To figure out standard deviation, find the average and subtract each number in the group from the average. Square the resulting numbers so you won’t have a negative number. Then add these numbers together, divide by the total number of the group, and find the square root. Then you will have the standard deviation of the numbers in the group and can compare the standard deviation of numbers in some other group. In finance, standard deviation usually calculates monthly returns over a set time period. It measures a security’s volatility and helps gauge the risk of loss as compared to other securities.

The good news is that most calculators and spreadsheet programs can easily calculate standard deviation for you.  For instance, in Excel, the command is STDEV. If you’re using an HP or Texas Instruments financial calculator, you would simply calculate “Sx” or “Sy” once you input the data.  Most mutual funds, however, now include standard deviation in their product sheets, and the calculation is often included for other types of investments as well so you don’t need to be a math genius to find this information.

Beta

Beta measures the volatility of a security relative to a relevant benchmark index like the S&P 500. To determine beta, you could take a security’s monthly returns and those of a benchmark index and plot the security’s return for each month vs. the index’s on an XY graph, using the index’s return as the X coordinate and the security’s return as the Y coordinate. You’d then draw a “best-fit” line to roughly connect the points and measure the slope of this line to determine the beta of the security. It’s a lot easier, however, to find beta by using a financial calculator or spreadsheet and identifying the slope. On an HP financial calculator, it’s shown by calculating “m” after you input the returns or “b” on a Texas Instruments business calculator.

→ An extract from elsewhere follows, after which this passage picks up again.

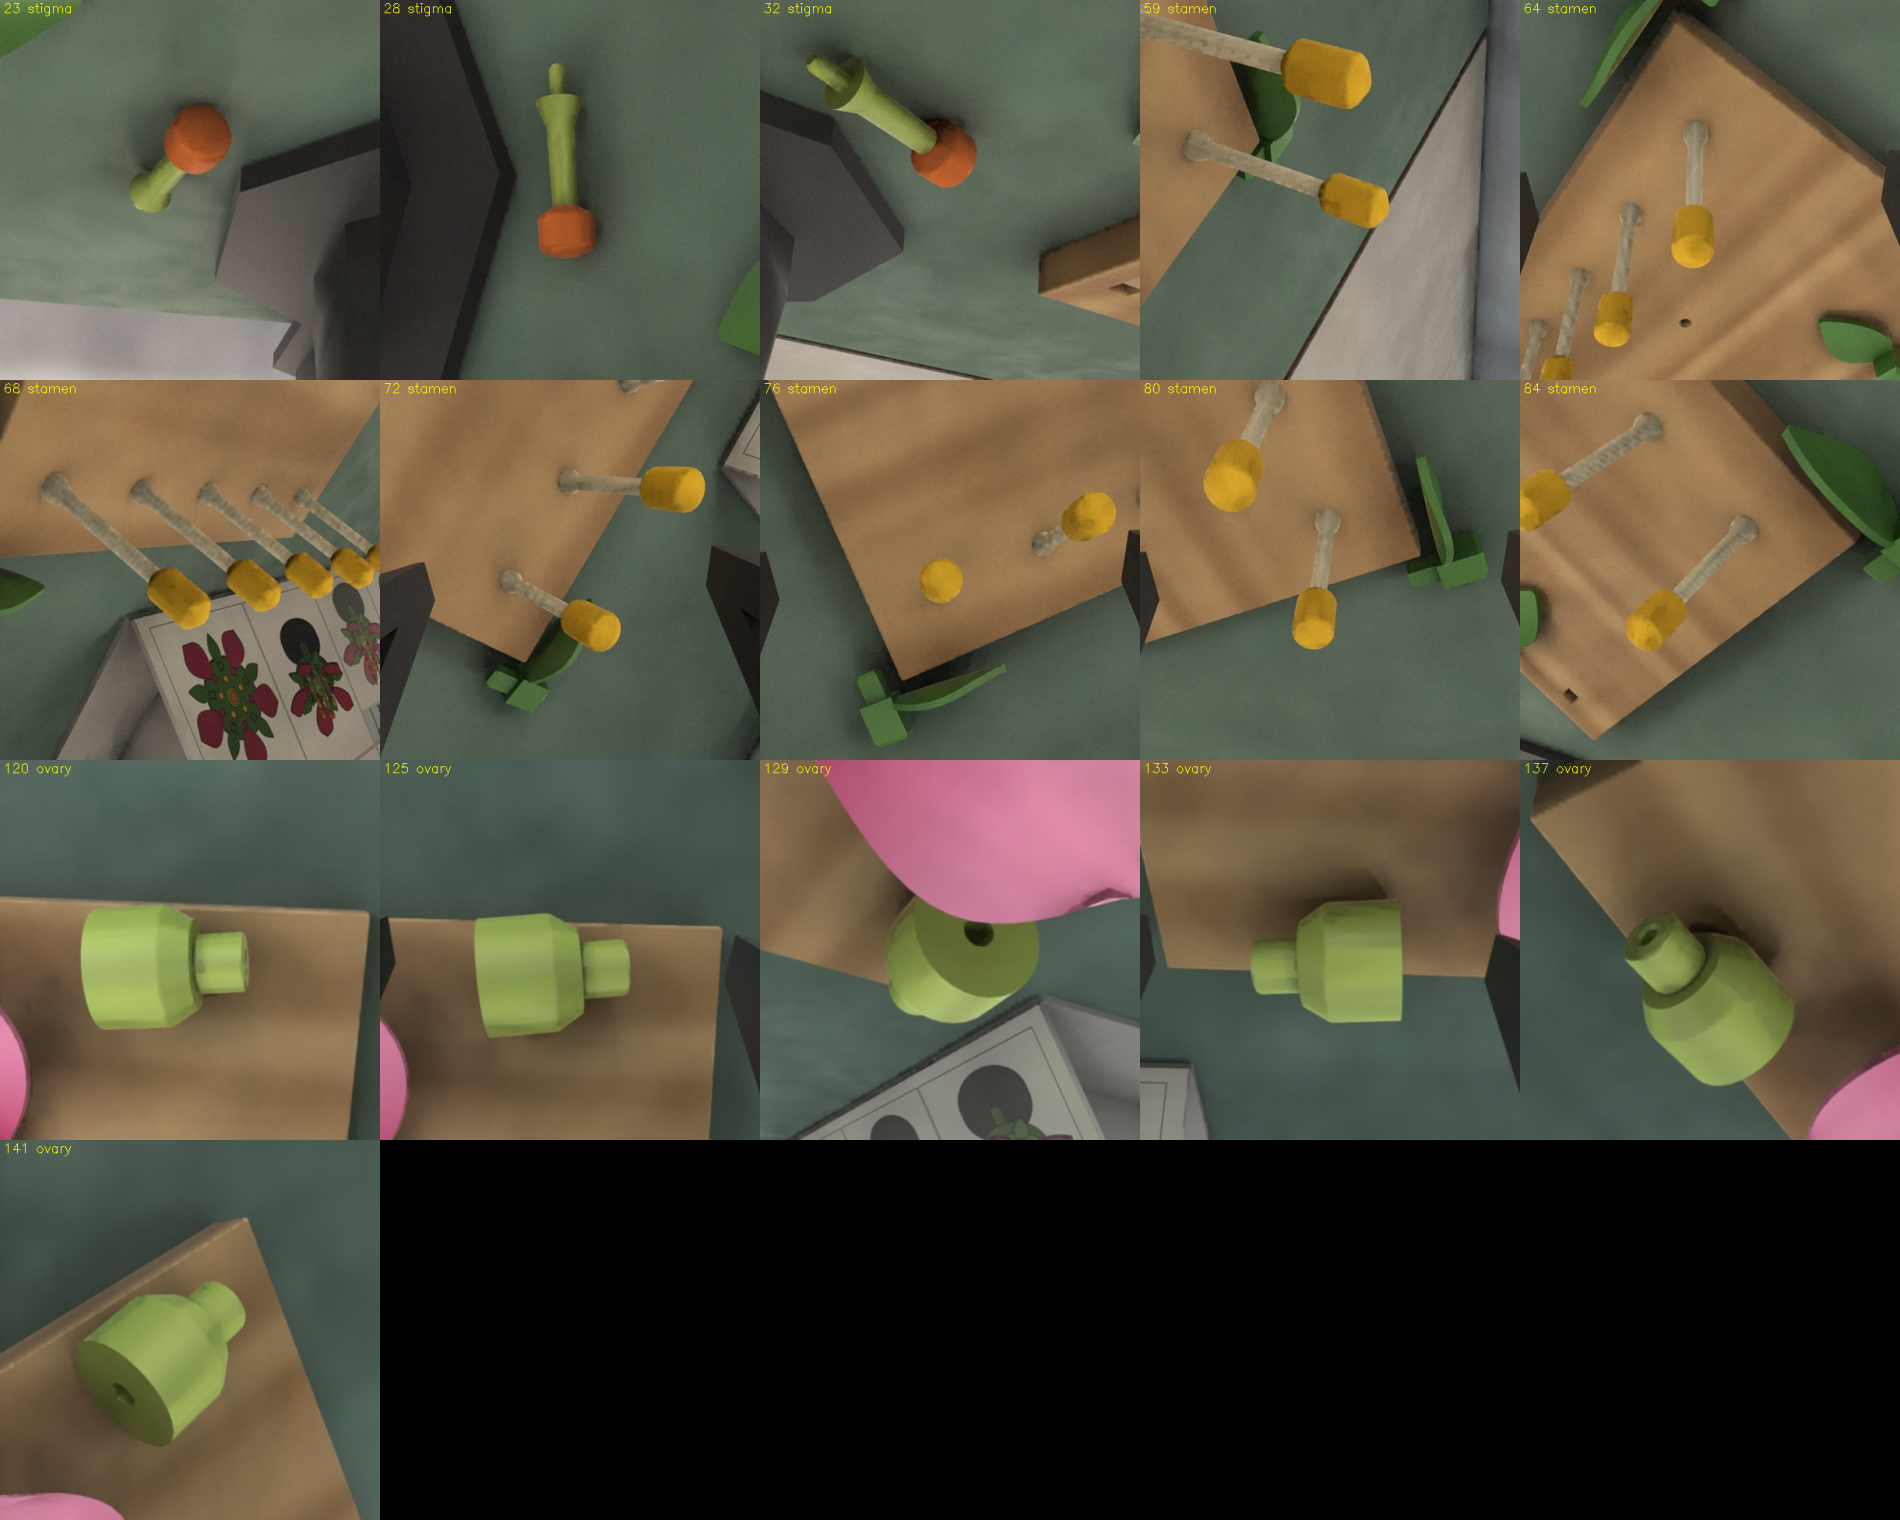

What beta means is much simpler than the process of calculating it. A beta that is greater than one means that the security is more volatile than the benchmark, while a beta of less than one means that the security is less volatile than the index.

R-squared

Beta and R-squared go hand in hand. In fact, R-squared determines how reliable the beta is. R-squared measures how close all of the points on the XY graph are to the “best-fit” line you drew to determine beta. If all of the points were right on the line, a security would have an R-squared of 100, which means a perfect correlation with the index. An R-squared of zero would mean there is no correlation at all. The lower the R-squared, the less accurate the beta is as a measure of a security’s volatility.

Alpha

Alpha is a means for investors to compare securities on a risk/return basis. Stocks with strong returns may have varying levels of risk, and it’s important to consider both when comparing investments. People sometimes refer to this as evaluating performance on a risk-adjusted basis. Securities don’t necessarily produce the returns predicted by their beta values. Alpha is the difference between the expected return and the actual return. If a security performs better than what its beta predicted, it has a positive alpha. If it performs worse, it has a negative alpha. The riskier the investment, the higher the returns must be to produce a high alpha.

For example, if a stock has a beta of 2, which means it’s twice as risky as its benchmark, and generates an actual return that is 1% greater than its expected return, then the stock has a positive alpha of 1%, or 100 basis points.

Sharpe ratio

The Sharpe ratio measures a security’s return in excess of a guaranteed investment relative to its risk. The guaranteed investment is the 90-day T-bill rate. To calculate the Sharpe ratio, divide a security’s returns in excess of the 90-day T-bill rate by the standard deviation of those returns. Say a stock produced a return of 15% with a standard deviation of 10% and the T-Bill generated a 5% return. Subtract the T-Bill’s return of 5% from the stock’s return of 15% and then divide by the standard deviation of 10%. The Sharpe ratio would equal 1.

The higher its Sharpe ratio, the better a security’s returns have been relative to the amount of risk. Using standard deviation as its volatility component, instead of an index, the Sharpe ratio doesn’t have the problem of index correlation. Since standard deviation is calculated the same way for all securities, you can directly compare the risk-adjusted returns by the Sharpe ratio.

Most investors would probably agree that these measurements can be hard to understand at first. But hang in there—once you start using them frequently, you’ll begin to rely on them as important tools for comparing potential investments.